Une hypothèse propose que la taille du corps des animaux diminue lorsque les températures augmentent. Une autre est que le changement climatique a réduit la quantité de nourriture disponible pour ces oiseaux. Dans un cas comme dans l’autre, il semble que le climat soit à l’origine de la réduction de la masse des oiseaux, les espèces d’oiseaux étudiées ayant perdu environ 2 % de leur masse corporelle par décennie en moyenne. L’envergure des ailes des espèces ayant tendance à augmenter lorsque leur masse diminue, les chercheurs pensent que ces changements peuvent contribuer à réduire la charge alaire (le poids des ailes), ce qui les rend plus efficaces en vol. Mais ils n’en sont pas certains.

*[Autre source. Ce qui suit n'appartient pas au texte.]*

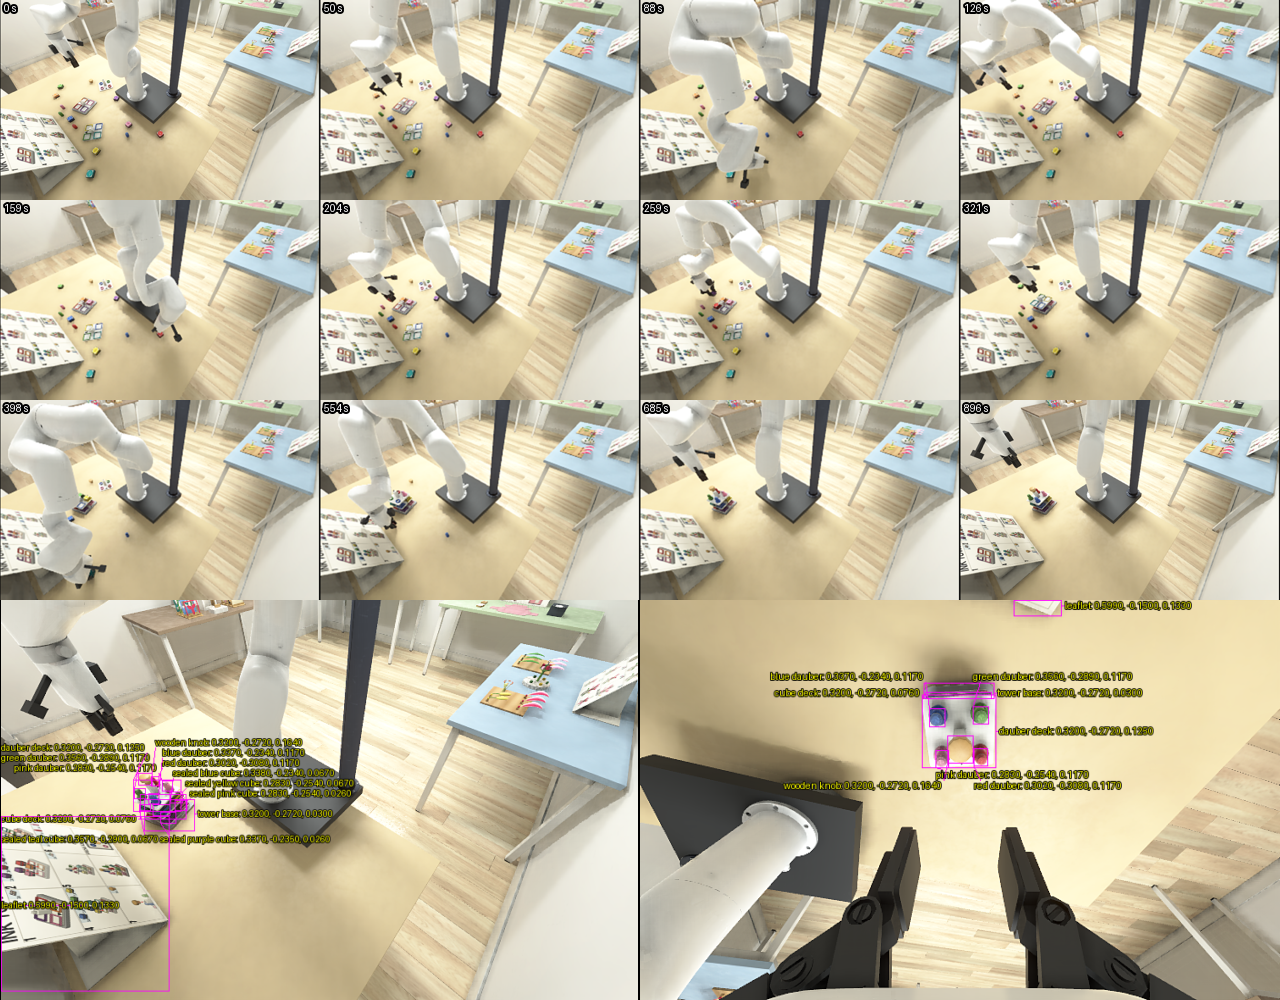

Selon Vitek Jirinec, premier auteur de l’étude :
Les changements dont nous sommes témoins sont-ils liés au vol ? S’agit-il d’évolution (modifications génétiques), par opposition à la plasticité (modifications du phénotype sans altération de l’ADN) ? Sont-ils vraiment liés à l’échange de chaleur ? Il y a encore beaucoup de travail à faire.
Une fois que l’équipe a capturé les oiseaux (à l’aide d’un filet à larges mailles), elle les a identifiés, marqués, mesurés la longueur de leurs ailes et leur masse corporelle, puis les a relâchés.
Dans l’image ci-dessous, Bruna Amaral, coauteure de l’étude, mesure la longueur des ailes d’un Grallaire grand-beffroi (Myrmothera campanisona) dans la forêt amazonienne.
(Vitek Jirinec/ LSU)
Dans l’image ci-dessous, un des scientifiques étudie l’aile d’un Tétéma colma. Sur la base d’un échantillon de plus de 200 oiseaux, la taille moyenne des ailes a augmenté d’environ 2 %, pour atteindre environ 8,36 cm. En revanche, sa masse moyenne a diminué de plus de 3 %.
(Vitek Jirinec)
À partir de plus de 500 spécimens mesurés au cours des 40 dernières années, l’équipe a déterminé que la masse moyenne des oiseaux a diminué de 6,36 %, alors que la longueur des ailes a augmenté de 1,62 %. Le rapport masse/ailes a diminué de plus de 10 %, ce qui constitue l’une des réductions les plus importantes parmi les oiseaux étudiés.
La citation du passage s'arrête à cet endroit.